Ma, se è per questo, il solito Monti ha fatto anche di peggio, poiché nel 2012 ha costretto la Regione Campania ad acquistare dalla stessa Impregilo l'inceneritore-bidone di Acerra con i fondi europei Fas, quelli che sarebbero destinati allo "sviluppo" delle aree più povere, lo stesso tipo di fondi in precedenza usati anche per le infrastrutture della base NATO di Giugliano in Campania.

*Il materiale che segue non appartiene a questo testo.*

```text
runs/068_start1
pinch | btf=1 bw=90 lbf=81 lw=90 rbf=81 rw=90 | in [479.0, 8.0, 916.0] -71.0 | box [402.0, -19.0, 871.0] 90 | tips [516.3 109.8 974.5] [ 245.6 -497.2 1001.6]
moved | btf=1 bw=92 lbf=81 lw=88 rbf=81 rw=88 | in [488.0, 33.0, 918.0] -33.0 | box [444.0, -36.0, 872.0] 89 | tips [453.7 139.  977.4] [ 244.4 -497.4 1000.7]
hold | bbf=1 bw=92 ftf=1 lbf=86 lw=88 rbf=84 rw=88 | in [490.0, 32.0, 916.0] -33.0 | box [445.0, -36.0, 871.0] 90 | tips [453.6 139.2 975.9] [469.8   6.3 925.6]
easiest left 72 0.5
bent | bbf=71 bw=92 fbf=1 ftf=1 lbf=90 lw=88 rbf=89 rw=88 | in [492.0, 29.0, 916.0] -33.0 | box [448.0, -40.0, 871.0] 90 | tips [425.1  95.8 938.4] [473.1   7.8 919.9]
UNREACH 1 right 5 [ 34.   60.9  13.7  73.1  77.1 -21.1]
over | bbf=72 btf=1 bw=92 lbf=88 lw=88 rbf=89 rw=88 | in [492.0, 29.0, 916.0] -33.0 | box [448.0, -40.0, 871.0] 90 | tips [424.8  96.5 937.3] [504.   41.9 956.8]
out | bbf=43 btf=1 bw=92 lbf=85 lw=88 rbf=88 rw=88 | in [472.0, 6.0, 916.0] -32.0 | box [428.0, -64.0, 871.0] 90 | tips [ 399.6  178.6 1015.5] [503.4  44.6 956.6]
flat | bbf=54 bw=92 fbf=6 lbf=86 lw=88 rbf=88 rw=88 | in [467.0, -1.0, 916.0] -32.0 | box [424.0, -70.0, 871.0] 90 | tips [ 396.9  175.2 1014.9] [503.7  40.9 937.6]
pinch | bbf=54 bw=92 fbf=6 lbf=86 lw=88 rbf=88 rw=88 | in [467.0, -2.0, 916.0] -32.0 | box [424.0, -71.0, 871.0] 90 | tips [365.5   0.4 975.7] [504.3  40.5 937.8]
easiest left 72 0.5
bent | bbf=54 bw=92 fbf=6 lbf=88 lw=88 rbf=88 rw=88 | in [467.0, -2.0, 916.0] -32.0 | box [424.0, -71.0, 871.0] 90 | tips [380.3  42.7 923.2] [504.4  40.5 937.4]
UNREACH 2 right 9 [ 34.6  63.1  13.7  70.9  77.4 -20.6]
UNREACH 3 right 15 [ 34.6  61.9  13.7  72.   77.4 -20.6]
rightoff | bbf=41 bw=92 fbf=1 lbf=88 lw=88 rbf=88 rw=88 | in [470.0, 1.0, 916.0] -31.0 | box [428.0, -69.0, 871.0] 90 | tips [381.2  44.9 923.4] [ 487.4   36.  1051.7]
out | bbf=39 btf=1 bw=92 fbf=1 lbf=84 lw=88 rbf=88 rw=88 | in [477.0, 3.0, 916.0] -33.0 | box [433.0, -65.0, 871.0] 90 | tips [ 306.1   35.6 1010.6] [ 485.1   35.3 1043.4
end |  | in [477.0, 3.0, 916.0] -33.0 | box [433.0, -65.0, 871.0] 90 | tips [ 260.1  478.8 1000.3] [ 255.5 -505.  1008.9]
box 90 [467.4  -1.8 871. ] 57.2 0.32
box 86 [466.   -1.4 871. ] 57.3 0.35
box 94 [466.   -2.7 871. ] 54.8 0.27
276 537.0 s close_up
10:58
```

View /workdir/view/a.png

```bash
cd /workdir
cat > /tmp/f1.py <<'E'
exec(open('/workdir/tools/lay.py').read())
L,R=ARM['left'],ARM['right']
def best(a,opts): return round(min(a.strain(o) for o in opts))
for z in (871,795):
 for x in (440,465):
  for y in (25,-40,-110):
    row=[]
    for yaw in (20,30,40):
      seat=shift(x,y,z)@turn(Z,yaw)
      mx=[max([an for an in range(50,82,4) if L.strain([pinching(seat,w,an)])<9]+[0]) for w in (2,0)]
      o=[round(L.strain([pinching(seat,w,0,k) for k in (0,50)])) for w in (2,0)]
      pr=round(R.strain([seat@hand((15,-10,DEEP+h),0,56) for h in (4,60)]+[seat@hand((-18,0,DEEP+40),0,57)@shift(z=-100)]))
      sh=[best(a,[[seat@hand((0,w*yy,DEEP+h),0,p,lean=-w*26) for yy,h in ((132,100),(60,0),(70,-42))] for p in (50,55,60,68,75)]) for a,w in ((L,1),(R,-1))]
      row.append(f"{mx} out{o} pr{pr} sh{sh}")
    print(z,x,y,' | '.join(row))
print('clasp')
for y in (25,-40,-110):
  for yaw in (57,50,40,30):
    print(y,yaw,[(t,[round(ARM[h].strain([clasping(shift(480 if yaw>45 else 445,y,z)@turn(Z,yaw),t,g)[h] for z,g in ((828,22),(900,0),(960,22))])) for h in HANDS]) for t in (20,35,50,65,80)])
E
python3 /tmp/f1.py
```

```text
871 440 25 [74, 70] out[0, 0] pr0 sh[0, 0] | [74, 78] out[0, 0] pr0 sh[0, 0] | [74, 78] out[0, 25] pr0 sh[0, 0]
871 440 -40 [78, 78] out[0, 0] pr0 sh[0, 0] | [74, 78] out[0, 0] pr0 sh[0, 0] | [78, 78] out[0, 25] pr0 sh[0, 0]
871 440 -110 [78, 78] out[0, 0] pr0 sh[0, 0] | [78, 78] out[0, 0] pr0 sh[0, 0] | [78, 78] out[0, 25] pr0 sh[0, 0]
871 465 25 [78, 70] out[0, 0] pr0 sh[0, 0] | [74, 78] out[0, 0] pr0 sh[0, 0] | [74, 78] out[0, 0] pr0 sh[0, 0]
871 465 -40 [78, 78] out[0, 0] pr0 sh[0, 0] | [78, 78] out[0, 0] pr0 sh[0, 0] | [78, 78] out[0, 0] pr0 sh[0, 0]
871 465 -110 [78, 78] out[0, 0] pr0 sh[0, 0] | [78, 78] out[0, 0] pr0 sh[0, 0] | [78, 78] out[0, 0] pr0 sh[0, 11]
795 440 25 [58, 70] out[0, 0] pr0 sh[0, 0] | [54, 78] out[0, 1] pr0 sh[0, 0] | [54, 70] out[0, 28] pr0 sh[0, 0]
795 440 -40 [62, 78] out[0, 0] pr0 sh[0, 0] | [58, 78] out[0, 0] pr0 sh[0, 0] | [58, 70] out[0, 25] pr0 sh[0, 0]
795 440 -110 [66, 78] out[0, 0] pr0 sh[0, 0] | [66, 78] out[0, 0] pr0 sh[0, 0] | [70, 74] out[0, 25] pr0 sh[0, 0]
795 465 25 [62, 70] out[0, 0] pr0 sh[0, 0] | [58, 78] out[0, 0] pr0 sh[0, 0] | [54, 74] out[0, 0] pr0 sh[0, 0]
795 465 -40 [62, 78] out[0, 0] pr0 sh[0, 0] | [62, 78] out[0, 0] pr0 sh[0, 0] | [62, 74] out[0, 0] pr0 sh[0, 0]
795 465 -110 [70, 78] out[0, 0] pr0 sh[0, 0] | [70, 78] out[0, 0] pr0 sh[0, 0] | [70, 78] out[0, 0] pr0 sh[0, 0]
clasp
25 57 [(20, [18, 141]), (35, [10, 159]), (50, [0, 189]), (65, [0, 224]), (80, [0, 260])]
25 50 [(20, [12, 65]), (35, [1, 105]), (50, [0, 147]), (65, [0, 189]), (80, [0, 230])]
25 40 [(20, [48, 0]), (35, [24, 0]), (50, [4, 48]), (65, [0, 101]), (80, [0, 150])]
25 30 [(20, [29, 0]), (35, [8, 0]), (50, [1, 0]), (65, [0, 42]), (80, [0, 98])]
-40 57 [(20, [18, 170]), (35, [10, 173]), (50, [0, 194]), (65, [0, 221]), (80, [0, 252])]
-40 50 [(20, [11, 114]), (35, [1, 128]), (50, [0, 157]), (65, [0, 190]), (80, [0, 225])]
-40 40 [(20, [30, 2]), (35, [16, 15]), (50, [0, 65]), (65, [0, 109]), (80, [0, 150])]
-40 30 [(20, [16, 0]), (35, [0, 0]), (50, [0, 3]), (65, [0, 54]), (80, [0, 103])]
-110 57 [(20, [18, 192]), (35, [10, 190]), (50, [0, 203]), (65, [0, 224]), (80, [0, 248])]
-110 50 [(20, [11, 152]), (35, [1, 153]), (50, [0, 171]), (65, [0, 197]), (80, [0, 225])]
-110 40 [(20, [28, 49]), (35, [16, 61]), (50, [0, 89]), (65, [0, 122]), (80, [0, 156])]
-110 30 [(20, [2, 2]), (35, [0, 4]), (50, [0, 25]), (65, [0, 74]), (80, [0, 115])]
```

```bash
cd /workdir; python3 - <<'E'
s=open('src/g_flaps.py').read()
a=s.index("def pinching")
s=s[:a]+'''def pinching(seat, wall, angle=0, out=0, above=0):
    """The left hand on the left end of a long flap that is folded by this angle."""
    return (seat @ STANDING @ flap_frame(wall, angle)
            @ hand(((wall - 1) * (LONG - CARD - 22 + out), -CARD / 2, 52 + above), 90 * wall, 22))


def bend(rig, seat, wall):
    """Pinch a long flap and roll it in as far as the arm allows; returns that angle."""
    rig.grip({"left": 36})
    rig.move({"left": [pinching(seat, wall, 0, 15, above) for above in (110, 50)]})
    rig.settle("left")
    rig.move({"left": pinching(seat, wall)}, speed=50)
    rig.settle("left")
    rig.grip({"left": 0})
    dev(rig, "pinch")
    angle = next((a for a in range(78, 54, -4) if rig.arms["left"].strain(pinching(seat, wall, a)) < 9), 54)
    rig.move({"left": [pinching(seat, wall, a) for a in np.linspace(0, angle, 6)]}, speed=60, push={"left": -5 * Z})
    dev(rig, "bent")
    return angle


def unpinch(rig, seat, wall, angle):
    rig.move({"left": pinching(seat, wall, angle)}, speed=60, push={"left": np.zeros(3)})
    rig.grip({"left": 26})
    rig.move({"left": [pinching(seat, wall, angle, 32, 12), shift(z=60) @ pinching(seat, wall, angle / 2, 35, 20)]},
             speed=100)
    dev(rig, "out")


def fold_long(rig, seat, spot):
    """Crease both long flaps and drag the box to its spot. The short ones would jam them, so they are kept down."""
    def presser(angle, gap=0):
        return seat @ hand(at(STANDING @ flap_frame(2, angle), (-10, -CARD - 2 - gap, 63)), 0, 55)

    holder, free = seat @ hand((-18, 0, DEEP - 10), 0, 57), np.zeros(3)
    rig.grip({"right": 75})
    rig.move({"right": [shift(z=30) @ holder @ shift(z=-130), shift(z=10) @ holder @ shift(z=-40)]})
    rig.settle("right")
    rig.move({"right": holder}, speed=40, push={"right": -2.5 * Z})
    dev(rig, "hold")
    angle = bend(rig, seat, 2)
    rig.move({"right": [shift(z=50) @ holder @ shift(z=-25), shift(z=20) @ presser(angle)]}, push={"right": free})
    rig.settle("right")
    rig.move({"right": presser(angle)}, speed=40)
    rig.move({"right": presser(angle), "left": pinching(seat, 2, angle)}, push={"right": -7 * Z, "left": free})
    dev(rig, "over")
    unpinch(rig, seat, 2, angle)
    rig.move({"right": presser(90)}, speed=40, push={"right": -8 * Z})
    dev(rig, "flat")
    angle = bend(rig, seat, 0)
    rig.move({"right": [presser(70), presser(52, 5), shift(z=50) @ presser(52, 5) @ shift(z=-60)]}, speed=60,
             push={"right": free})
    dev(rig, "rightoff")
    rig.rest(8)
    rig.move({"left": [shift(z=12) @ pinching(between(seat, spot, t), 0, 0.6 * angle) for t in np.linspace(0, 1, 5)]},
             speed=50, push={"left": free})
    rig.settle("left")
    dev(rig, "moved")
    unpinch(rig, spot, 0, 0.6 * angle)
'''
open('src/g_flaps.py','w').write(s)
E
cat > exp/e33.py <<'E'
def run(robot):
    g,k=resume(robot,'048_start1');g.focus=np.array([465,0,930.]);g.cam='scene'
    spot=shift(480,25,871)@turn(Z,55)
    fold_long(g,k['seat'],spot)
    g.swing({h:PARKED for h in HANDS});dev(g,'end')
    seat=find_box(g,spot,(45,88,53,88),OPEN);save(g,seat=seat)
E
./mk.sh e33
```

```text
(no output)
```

La Salini Impregilo è infatti la stessa multinazionale dell'edilizia che gestisce non solo l'eterna Salerno-Reggio Calabria, ma persino lo smaltimento dei rifiuti in Campania, quindi l'Impregilo è un'idrovora dei fondi falsamente destinati allo "sviluppo" del Sud. Al governo, a gestire in prima persona l'emergenza rifiuti in Campania dal 2008 al 2011, c'era il ministro degli Interni Maroni, perciò la Lega non può raccontarci che non ha niente a che vedere con gli "sprechi" di denaro pubblico per il Sud. Inoltre, sino al 2012, il boss di Impregilo è stato Massimo Ponzellini, però più noto alle cronache come
il "banchiere della Lega Nord".
Costretto alle dimissioni da presidente di Impregilo, oggi Ponzellini se la deve vedere con i suoi processi, e quindi il legame indiretto tra Lega e Impregilo si è interrotto, ma certo non per volontà della Lega, e tantomeno di Salvini. Bisogna comunque ringraziare Matteo Salvini, poiché il suo ritorno agli slogan dell'antimeridionalismo ha contribuito ancora una volta a chiarire come lo stesso antimeridionalismo costituisca uno dei fondamenti ideologici della sottomissione dell'Italia all'imperialismo. Dalla finta indipendenza nazionale del 1861 ad oggi, il razzismo antimeridionale è stato il veicolo per un autorazzismo italiano tout-court.
Il quotidiano "Il Foglio" è uno di quei giornali che non legge nessuno, ma che hanno il compito di elaborare materiali e slogan ad uso dei talk-show. Uno di questi temi mediatici, è stata la campagna per portare la Merkel, Schauble e la Troika dalle parti di Pompei. Si tratta della solita
invocazione dei castigamatti stranieri che impongano l'ordine e la disciplina ai neghittosi Meridionali.
Peccato che il giornalista de "Il Foglio" sia stato preceduto nientemeno che da "La Repubblica" e dai famosi editoriali di Eugenio Scalfari che auspicavano un commissariamento dell'Italia intera da parte della stessa Troika. Scalfari si è però esposto un po' troppo platealmente, ed ecco che i più dimessi giornalisti (non c'è bisogno di chiamarli pennivendoli: "giornalista" è già un insulto) di quotidiani di seconda fila, tornano a lavorare l'opinione pubblica ai fianchi, veicolando per i talk-show l'autorazzismo italiano attraverso il razzismo antimeridionale.